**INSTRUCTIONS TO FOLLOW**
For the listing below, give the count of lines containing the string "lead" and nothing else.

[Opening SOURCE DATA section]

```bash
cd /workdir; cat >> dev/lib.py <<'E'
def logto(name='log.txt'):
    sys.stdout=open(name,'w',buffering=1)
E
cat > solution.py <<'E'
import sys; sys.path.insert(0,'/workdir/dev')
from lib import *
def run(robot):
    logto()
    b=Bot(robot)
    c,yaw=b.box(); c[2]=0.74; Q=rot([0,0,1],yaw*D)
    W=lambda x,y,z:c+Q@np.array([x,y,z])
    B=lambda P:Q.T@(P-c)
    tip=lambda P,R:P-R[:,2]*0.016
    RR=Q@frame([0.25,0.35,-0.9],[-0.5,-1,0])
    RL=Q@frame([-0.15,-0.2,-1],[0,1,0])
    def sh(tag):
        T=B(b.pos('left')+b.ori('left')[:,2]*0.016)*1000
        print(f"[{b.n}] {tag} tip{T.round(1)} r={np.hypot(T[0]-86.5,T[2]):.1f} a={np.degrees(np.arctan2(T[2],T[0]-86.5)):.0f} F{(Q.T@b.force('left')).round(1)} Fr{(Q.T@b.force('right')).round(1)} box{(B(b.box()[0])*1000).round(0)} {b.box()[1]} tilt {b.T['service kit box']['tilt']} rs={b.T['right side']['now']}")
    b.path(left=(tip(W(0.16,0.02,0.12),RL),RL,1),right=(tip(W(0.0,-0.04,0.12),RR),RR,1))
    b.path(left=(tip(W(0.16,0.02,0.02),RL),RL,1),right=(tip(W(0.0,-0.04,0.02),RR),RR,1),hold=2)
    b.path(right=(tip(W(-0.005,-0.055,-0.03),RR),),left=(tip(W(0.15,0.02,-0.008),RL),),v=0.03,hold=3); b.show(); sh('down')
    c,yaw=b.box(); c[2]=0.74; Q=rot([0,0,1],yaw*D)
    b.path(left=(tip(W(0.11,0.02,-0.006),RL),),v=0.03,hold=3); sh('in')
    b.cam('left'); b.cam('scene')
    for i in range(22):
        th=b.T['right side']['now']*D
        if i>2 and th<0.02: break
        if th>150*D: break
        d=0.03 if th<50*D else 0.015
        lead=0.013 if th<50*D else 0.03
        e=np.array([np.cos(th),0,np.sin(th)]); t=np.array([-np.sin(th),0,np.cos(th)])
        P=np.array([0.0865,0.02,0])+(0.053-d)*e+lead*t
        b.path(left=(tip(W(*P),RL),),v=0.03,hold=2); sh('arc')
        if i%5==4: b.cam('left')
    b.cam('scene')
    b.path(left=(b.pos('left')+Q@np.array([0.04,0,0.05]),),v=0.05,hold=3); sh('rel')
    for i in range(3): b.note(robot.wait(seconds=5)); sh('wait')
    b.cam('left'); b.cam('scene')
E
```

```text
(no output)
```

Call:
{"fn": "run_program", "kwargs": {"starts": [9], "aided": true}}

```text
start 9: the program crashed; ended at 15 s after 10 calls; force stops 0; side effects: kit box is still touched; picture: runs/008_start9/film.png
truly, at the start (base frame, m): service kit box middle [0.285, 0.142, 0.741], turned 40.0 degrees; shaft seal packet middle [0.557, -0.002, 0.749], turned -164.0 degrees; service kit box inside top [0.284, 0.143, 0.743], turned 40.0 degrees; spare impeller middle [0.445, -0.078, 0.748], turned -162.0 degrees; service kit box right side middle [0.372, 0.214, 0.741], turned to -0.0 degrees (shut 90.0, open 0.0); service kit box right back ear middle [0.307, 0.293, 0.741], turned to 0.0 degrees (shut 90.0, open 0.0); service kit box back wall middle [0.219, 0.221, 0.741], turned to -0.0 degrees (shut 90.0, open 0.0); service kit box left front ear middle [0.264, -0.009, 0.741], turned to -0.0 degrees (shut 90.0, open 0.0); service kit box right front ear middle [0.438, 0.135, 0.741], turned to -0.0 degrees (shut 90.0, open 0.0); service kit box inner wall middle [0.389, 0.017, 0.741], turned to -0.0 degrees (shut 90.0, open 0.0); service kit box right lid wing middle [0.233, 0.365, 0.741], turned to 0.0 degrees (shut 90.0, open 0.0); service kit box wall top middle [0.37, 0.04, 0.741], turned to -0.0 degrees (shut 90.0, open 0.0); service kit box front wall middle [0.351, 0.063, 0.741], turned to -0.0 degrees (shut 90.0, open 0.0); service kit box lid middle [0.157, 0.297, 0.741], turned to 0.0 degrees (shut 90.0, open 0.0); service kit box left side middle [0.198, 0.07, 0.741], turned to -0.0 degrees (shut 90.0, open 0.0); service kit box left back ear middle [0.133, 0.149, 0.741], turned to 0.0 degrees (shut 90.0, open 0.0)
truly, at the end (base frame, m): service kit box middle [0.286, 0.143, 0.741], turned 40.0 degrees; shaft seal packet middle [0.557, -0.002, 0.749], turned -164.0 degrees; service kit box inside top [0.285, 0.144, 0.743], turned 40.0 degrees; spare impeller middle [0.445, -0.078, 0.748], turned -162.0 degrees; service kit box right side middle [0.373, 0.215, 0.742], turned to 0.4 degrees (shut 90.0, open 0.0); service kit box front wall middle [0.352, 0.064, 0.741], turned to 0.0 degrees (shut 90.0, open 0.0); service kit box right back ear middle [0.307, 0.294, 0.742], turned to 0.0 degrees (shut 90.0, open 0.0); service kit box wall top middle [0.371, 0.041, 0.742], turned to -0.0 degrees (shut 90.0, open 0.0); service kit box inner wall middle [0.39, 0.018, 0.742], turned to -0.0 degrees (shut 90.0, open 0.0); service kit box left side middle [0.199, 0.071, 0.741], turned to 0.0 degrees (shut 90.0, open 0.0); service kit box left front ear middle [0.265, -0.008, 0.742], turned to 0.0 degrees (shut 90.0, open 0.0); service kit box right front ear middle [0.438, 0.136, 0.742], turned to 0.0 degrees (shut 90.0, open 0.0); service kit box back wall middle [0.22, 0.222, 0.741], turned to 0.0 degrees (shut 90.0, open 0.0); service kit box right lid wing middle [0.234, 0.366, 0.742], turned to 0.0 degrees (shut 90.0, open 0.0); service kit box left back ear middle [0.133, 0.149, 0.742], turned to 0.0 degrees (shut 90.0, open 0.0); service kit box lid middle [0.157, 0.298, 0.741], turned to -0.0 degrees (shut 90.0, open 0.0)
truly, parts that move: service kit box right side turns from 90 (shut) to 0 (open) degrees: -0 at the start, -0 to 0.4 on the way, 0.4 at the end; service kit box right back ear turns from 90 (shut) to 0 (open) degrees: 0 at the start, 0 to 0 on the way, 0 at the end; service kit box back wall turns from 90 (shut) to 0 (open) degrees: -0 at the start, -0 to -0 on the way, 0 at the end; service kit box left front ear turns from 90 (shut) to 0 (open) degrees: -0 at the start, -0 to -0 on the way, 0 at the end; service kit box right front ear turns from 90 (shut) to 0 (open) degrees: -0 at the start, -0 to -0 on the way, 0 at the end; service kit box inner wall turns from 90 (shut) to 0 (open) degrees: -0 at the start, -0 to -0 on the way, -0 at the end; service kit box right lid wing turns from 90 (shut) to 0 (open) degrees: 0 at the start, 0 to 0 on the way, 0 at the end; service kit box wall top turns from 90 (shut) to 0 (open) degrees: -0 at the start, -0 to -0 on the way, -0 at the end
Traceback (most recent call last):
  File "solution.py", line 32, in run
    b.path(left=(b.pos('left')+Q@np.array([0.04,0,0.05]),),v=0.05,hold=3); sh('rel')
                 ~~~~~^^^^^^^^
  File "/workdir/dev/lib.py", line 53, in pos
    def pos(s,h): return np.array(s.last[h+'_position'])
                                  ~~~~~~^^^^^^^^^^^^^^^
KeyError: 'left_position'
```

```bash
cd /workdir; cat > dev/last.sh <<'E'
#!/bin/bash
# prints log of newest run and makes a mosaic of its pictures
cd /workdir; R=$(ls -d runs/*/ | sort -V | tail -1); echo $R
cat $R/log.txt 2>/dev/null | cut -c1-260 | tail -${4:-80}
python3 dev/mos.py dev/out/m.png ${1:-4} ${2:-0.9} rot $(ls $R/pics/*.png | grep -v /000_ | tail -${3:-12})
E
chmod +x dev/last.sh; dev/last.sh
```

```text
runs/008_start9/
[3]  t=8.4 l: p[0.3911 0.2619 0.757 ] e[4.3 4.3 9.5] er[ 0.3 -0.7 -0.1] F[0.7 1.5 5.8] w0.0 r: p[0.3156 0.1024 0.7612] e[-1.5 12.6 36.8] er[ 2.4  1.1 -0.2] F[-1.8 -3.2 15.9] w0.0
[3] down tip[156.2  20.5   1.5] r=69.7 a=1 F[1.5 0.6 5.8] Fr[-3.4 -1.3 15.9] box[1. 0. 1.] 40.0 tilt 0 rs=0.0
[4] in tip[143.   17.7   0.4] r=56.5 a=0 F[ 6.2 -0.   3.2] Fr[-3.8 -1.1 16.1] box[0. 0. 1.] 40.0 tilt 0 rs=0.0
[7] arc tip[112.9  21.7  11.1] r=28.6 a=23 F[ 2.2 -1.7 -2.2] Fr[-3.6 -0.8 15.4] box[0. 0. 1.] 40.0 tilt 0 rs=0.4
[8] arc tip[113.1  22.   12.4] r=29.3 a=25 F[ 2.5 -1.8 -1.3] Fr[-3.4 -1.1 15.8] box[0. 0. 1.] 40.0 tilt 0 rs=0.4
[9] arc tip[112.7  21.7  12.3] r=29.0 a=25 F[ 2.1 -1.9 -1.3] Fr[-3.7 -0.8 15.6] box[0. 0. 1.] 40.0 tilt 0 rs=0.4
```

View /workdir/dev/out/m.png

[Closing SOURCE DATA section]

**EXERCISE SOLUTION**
2